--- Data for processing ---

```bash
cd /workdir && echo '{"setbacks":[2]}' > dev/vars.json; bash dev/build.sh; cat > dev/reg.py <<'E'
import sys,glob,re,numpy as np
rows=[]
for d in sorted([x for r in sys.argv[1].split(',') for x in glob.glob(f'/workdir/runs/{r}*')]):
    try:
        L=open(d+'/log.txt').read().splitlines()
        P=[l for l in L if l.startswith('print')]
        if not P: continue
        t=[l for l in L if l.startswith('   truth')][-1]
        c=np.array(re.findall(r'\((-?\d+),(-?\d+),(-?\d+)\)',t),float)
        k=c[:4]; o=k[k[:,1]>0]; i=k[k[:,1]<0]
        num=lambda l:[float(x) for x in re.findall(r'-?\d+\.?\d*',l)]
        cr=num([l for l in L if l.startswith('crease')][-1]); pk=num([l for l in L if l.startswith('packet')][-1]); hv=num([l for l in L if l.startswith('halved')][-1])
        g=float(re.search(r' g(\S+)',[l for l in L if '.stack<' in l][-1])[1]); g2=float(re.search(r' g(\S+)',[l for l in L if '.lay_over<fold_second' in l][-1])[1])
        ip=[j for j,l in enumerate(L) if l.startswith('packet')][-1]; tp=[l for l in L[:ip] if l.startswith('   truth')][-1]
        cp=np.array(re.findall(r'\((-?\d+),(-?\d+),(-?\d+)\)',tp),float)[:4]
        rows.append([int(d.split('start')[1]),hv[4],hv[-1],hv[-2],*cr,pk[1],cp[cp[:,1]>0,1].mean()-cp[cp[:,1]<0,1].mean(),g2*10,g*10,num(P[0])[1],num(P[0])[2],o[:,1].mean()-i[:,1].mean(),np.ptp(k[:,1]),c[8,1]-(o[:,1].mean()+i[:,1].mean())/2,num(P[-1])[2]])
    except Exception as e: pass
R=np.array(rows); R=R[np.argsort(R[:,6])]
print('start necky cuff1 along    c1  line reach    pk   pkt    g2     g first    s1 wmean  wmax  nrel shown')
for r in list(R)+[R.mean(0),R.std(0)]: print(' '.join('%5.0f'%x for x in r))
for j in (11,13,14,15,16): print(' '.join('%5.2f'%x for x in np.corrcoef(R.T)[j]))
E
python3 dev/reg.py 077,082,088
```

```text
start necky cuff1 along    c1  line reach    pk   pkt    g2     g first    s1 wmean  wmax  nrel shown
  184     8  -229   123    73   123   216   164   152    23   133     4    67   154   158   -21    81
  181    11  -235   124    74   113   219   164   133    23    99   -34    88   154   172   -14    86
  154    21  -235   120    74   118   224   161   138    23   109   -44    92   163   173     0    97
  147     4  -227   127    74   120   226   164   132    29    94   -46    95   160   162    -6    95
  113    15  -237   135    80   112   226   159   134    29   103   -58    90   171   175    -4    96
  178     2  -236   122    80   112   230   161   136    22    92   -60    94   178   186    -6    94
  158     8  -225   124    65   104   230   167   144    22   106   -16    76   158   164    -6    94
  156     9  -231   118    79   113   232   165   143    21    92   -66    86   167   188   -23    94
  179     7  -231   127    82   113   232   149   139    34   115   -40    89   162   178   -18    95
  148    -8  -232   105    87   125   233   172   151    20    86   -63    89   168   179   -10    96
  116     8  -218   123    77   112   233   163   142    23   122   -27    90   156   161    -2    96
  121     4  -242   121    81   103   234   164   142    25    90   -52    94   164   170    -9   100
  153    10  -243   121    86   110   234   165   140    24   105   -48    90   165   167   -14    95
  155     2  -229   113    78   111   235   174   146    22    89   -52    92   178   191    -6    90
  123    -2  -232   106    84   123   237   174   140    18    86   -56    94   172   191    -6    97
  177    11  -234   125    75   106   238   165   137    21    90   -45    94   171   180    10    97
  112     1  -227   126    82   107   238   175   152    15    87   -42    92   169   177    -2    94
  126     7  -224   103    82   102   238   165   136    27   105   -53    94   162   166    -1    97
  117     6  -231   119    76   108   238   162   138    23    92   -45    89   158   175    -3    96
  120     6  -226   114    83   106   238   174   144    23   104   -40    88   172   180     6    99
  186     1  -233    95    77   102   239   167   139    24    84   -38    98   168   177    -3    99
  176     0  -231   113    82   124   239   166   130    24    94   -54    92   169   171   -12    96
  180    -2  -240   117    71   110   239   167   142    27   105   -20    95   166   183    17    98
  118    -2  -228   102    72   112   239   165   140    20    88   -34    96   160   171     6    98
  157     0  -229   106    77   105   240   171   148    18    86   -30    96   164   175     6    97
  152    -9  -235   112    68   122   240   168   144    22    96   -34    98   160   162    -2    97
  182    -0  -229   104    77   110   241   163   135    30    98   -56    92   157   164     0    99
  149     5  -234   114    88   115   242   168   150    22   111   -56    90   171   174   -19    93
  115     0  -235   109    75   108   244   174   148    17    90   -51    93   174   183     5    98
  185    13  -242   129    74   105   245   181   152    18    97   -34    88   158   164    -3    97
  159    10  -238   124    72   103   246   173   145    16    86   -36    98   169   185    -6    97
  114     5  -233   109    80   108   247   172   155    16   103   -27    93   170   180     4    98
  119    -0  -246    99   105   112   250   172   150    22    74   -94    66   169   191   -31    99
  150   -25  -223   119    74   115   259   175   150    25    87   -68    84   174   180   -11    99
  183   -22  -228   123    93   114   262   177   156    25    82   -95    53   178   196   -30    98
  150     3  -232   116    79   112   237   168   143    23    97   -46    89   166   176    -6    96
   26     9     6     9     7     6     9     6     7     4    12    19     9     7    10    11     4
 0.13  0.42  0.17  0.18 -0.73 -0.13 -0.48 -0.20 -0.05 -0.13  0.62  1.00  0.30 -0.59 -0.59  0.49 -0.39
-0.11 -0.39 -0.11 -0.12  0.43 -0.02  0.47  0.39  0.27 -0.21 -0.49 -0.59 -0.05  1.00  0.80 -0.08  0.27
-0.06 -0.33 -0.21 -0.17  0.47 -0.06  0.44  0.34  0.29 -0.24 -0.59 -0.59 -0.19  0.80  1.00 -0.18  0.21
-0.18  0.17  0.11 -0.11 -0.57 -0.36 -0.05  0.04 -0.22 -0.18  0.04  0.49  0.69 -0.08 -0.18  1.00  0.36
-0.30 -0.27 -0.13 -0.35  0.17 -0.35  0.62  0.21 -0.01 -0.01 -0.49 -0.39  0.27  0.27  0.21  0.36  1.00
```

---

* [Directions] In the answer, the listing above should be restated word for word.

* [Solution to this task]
```bash
cd /workdir && echo '{"setbacks":[2]}' > dev/vars.json; bash dev/build.sh; cat > dev/reg.py <<'E'
import sys,glob,re,numpy as np
rows=[]
for d in sorted([x for r in sys.argv[1].split(',') for x in glob.glob(f'/workdir/runs/{r}*')]):
    try:
        L=open(d+'/log.txt').read().splitlines()
        P=[l for l in L if l.startswith('print')]
        if not P: continue
        t=[l for l in L if l.startswith('   truth')][-1]
        c=np.array(re.findall(r'\((-?\d+),(-?\d+),(-?\d+)\)',t),float)
        k=c[:4]; o=k[k[:,1]>0]; i=k[k[:,1]<0]
        num=lambda l:[float(x) for x in re.findall(r'-?\d+\.?\d*',l)]
        cr=num([l for l in L if l.startswith('crease')][-1]); pk=num([l for l in L if l.startswith('packet')][-1]); hv=num([l for l in L if l.startswith('halved')][-1])
        g=float(re.search(r' g(\S+)',[l for l in L if '.stack<' in l][-1])[1]); g2=float(re.search(r' g(\S+)',[l for l in L if '.lay_over<fold_second' in l][-1])[1])
        ip=[j for j,l in enumerate(L) if l.startswith('packet')][-1]; tp=[l for l in L[:ip] if l.startswith('   truth')][-1]
        cp=np.array(re.findall(r'\((-?\d+),(-?\d+),(-?\d+)\)',tp),float)[:4]
        rows.append([int(d.split('start')[1]),hv[4],hv[-1],hv[-2],*cr,pk[1],cp[cp[:,1]>0,1].mean()-cp[cp[:,1]<0,1].mean(),g2*10,g*10,num(P[0])[1],num(P[0])[2],o[:,1].mean()-i[:,1].mean(),np.ptp(k[:,1]),c[8,1]-(o[:,1].mean()+i[:,1].mean())/2,num(P[-1])[2]])
    except Exception as e: pass
R=np.array(rows); R=R[np.argsort(R[:,6])]
print('start necky cuff1 along    c1  line reach    pk   pkt    g2     g first    s1 wmean  wmax  nrel shown')
for r in list(R)+[R.mean(0),R.std(0)]: print(' '.join('%5.0f'%x for x in r))
for j in (11,13,14,15,16): print(' '.join('%5.2f'%x for x in np.corrcoef(R.T)[j]))
E
python3 dev/reg.py 077,082,088
```

```text
start necky cuff1 along    c1  line reach    pk   pkt    g2     g first    s1 wmean  wmax  nrel shown
  184     8  -229   123    73   123   216   164   152    23   133     4    67   154   158   -21    81
  181    11  -235   124    74   113   219   164   133    23    99   -34    88   154   172   -14    86
  154    21  -235   120    74   118   224   161   138    23   109   -44    92   163   173     0    97
  147     4  -227   127    74   120   226   164   132    29    94   -46    95   160   162    -6    95
  113    15  -237   135    80   112   226   159   134    29   103   -58    90   171   175    -4    96
  178     2  -236   122    80   112   230   161   136    22    92   -60    94   178   186    -6    94
  158     8  -225   124    65   104   230   167   144    22   106   -16    76   158   164    -6    94
  156     9  -231   118    79   113   232   165   143    21    92   -66    86   167   188   -23    94
  179     7  -231   127    82   113   232   149   139    34   115   -40    89   162   178   -18    95
  148    -8  -232   105    87   125   233   172   151    20    86   -63    89   168   179   -10    96
  116     8  -218   123    77   112   233   163   142    23   122   -27    90   156   161    -2    96
  121     4  -242   121    81   103   234   164   142    25    90   -52    94   164   170    -9   100
  153    10  -243   121    86   110   234   165   140    24   105   -48    90   165   167   -14    95
  155     2  -229   113    78   111   235   174   146    22    89   -52    92   178   191    -6    90
  123    -2  -232   106    84   123   237   174   140    18    86   -56    94   172   191    -6    97
  177    11  -234   125    75   106   238   165   137    21    90   -45    94   171   180    10    97
  112     1  -227   126    82   107   238   175   152    15    87   -42    92   169   177    -2    94
  126     7  -224   103    82   102   238   165   136    27   105   -53    94   162   166    -1    97
  117     6  -231   119    76   108   238   162   138    23    92   -45    89   158   175    -3    96
  120     6  -226   114    83   106   238   174   144    23   104   -40    88   172   180     6    99
  186     1  -233    95    77   102   239   167   139    24    84   -38    98   168   177    -3    99
  176     0  -231   113    82   124   239   166   130    24    94   -54    92   169   171   -12    96
  180    -2  -240   117    71   110   239   167   142    27   105   -20    95   166   183    17    98
  118    -2  -228   102    72   112   239   165   140    20    88   -34    96   160   171     6    98
  157     0  -229   106    77   105   240   171   148    18    86   -30    96   164   175     6    97
  152    -9  -235   112    68   122   240   168   144    22    96   -34    98   160   162    -2    97
  182    -0  -229   104    77   110   241   163   135    30    98   -56    92   157   164     0    99
  149     5  -234   114    88   115   242   168   150    22   111   -56    90   171   174   -19    93
  115     0  -235   109    75   108   244   174   148    17    90   -51    93   174   183     5    98
  185    13  -242   129    74   105   245   181   152    18    97   -34    88   158   164    -3    97
  159    10  -238   124    72   103   246   173   145    16    86   -36    98   169   185    -6    97
  114     5  -233   109    80   108   247   172   155    16   103   -27    93   170   180     4    98
  119    -0  -246    99   105   112   250   172   150    22    74   -94    66   169   191   -31    99
  150   -25  -223   119    74   115   259   175   150    25    87   -68    84   174   180   -11    99
  183   -22  -228   123    93   114   262   177   156    25    82   -95    53   178   196   -30    98
  150     3  -232   116    79   112   237   168   143    23    97   -46    89   166   176    -6    96
   26     9     6     9     7     6     9     6     7     4    12    19     9     7    10    11     4
 0.13  0.42  0.17  0.18 -0.73 -0.13 -0.48 -0.20 -0.05 -0.13  0.62  1.00  0.30 -0.59 -0.59  0.49 -0.39
-0.11 -0.39 -0.11 -0.12  0.43 -0.02  0.47  0.39  0.27 -0.21 -0.49 -0.59 -0.05  1.00  0.80 -0.08  0.27
-0.06 -0.33 -0.21 -0.17  0.47 -0.06  0.44  0.34  0.29 -0.24 -0.59 -0.59 -0.19  0.80  1.00 -0.18  0.21
-0.18  0.17  0.11 -0.11 -0.57 -0.36 -0.05  0.04 -0.22 -0.18  0.04  0.49  0.69 -0.08 -0.18  1.00  0.36
-0.30 -0.27 -0.13 -0.35  0.17 -0.35  0.62  0.21 -0.01 -0.01 -0.49 -0.39  0.27  0.27  0.21  0.36  1.00
```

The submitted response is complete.